Under the Energy Information Administration’s (EIA) Annual Energy Outlook 2020 reference case, which assumes no new laws or regulations, U.S. energy-related carbon dioxide (CO2) emissions decrease through the early 2030s before rising to 4.9 billion metric tons in 2050. If realized, U.S. energy-related CO2 emissions in 2050 would be 4% lower than 2019 levels. Changes in the fuel mix for electricity generation and increasing activity in the industrial and transportation sectors are the main drivers of EIA’s U.S. CO2 projections.

Total U.S. energy-related CO2 emissions decrease until 2031, then slowly rise. The U.S. electric sector’s CO2 emissions experience the largest drop through 2025 as a result of coal power plant retirements and additions in renewable generation capacity. Beyond the coal-driven CO2 emissions decrease from 2019 to 2025, electric power sector emissions stay relatively constant throughout the projection period as the more economically viable coal power plants remain in service.

In addition, CO2 emissions in the U.S. transportation sector decline through the late 2020s. Rising fuel efficiency more than offsets the effects of increases in total travel and freight movements, and therefore petroleum-based energy consumption in the transportation sector falls.

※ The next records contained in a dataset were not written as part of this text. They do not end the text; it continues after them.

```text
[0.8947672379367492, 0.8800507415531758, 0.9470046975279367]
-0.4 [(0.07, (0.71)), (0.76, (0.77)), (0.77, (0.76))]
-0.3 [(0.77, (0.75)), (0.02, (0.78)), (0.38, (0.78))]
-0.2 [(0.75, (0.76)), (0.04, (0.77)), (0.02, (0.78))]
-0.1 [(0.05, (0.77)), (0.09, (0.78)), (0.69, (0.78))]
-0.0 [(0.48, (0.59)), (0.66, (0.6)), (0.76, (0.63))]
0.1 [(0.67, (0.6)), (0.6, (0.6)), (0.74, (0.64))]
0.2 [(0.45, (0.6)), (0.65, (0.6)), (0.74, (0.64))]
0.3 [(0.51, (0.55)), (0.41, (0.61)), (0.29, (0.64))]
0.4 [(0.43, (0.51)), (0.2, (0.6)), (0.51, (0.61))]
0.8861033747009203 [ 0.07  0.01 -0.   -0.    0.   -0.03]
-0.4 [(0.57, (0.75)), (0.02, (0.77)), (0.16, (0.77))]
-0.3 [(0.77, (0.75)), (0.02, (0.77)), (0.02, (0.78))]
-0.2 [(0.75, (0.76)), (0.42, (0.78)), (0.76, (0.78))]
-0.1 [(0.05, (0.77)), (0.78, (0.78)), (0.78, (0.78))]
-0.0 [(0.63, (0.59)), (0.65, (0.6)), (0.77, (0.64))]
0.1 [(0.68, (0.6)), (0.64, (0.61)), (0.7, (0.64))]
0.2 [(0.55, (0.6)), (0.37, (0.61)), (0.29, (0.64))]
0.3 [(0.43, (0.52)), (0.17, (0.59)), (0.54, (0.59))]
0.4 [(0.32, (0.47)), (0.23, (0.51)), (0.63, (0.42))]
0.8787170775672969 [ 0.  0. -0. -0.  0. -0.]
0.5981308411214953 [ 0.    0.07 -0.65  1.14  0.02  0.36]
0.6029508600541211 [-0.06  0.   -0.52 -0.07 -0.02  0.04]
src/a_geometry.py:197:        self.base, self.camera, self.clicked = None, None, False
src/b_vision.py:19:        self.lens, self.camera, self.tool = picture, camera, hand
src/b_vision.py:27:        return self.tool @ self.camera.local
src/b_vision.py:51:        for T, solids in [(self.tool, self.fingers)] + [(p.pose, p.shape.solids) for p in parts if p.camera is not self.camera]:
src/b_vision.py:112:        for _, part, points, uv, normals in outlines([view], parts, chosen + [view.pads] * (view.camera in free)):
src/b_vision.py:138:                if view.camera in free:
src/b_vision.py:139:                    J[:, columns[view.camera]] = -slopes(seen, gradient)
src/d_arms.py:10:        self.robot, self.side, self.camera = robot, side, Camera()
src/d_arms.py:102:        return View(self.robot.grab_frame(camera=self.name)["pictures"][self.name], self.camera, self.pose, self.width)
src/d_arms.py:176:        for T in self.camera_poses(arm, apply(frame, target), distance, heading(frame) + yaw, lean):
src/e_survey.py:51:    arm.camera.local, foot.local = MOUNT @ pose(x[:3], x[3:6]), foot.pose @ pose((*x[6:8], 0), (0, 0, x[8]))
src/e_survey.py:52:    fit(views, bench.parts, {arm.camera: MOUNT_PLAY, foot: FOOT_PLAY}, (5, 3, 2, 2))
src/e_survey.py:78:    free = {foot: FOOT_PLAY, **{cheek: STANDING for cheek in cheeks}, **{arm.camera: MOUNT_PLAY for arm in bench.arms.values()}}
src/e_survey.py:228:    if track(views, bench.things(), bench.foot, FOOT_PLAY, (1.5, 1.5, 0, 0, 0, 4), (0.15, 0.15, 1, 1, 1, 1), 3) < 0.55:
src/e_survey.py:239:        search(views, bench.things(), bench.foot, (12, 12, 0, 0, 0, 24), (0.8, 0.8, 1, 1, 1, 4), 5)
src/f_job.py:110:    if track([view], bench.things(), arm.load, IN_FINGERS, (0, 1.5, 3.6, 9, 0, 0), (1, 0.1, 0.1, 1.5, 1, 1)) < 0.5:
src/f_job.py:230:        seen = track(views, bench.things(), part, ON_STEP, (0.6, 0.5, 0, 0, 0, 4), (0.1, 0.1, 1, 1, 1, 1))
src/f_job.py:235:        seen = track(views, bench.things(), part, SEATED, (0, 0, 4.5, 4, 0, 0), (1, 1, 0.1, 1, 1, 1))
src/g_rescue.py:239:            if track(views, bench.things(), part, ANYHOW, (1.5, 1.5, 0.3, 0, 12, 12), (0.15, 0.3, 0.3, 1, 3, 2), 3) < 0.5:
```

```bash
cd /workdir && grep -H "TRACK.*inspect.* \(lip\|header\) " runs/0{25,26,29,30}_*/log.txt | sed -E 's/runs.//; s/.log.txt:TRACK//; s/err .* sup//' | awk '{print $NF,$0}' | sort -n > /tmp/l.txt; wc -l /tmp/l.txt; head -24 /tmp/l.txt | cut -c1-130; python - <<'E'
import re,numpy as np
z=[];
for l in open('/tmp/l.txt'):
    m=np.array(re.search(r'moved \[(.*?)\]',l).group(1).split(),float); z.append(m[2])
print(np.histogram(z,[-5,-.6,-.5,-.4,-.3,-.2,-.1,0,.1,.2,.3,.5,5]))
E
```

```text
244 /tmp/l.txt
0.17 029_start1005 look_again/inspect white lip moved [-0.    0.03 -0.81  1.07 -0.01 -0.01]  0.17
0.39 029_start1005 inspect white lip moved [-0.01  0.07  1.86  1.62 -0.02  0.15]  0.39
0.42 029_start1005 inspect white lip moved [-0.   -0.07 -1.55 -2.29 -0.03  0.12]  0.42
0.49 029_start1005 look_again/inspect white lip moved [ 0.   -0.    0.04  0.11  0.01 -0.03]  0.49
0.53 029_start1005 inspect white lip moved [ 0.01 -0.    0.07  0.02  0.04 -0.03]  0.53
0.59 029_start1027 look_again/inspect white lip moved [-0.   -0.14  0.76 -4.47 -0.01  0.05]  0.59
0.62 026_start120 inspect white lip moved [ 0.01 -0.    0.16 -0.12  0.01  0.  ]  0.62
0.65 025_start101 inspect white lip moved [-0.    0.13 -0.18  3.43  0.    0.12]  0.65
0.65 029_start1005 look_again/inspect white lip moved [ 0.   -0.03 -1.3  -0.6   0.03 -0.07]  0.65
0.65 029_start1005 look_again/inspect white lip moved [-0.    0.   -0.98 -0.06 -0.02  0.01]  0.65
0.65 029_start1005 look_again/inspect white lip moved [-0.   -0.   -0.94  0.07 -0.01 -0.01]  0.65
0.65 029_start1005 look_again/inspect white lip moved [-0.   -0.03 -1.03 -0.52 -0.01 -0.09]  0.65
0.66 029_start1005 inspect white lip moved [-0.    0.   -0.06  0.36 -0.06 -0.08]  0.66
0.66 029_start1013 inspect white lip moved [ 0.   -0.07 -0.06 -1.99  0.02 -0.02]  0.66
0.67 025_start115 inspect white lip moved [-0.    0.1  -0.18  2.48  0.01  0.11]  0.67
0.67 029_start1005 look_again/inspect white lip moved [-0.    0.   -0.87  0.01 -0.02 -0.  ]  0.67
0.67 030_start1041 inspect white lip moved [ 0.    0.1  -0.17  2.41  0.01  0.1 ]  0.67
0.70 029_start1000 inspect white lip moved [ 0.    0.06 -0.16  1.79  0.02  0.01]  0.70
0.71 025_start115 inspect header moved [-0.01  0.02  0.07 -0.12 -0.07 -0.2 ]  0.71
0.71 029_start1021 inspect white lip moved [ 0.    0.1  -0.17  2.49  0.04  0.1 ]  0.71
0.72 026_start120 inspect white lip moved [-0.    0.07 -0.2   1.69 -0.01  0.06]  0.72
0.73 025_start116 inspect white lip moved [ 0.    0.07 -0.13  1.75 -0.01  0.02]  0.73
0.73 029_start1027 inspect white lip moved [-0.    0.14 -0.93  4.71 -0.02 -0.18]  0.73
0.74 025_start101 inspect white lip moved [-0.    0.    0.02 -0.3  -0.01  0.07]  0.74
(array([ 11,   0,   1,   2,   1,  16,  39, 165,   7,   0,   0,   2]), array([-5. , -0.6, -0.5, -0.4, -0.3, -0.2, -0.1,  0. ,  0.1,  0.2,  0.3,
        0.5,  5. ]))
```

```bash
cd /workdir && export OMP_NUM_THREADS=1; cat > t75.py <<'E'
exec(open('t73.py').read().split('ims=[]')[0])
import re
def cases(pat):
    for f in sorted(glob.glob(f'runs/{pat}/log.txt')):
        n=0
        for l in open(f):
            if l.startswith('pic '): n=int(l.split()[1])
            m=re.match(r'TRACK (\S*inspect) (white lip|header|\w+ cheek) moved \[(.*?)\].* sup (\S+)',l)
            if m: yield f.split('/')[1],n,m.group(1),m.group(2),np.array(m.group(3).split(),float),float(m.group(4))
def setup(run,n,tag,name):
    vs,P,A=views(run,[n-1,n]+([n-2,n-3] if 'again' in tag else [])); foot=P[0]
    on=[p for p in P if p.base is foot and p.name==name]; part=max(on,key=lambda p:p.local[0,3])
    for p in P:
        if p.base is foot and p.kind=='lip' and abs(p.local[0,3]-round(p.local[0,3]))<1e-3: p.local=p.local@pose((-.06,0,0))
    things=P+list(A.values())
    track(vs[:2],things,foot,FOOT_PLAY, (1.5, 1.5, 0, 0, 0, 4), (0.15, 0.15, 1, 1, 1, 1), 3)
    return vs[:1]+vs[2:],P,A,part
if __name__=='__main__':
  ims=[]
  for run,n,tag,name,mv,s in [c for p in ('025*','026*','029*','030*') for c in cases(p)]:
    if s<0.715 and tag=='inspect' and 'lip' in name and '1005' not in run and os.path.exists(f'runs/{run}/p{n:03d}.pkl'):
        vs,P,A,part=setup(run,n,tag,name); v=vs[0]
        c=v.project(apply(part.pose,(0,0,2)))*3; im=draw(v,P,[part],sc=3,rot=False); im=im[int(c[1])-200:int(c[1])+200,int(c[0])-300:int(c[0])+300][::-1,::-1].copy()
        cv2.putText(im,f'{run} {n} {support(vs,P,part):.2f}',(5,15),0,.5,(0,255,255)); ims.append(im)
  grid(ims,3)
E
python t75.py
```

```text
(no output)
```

Total U.S. energy-related CO2 emissions resume growth after 2031, but remain 4% lower than 2019 levels by 2050. Increased activity in the transportation and industrial sectors leads to more consumption of petroleum and natural gas. Residential and commercial energy sector emissions remain largely unchanged throughout the projection period.

Other scenarios considered in EIA’s Annual Energy Outlook 2020 demonstrate the sensitivity of U.S. energy-related CO2 emission projections to assumptions regarding such variables as economic activity, oil prices, renewable energy technology costs, and oil and natural gas resource estimates. Of the side cases, energy-related CO2 emissions vary the most in cases that modify economic growth assumptions. By 2050, emissions in the high economic growth case are 13% higher than in the reference case and 9% above 2019 levels. CO2 emissions in the low economic growth case are 11% lower than in the reference case and 15% under 2019 levels.

(SOURCE: The Weekly Propane Newsletter, March 5, 2020. Subscribe for all the latest posted and spot prices from all major terminals and refineries around the U.S., market analysis, commentary, and more delivered to inboxes each week.)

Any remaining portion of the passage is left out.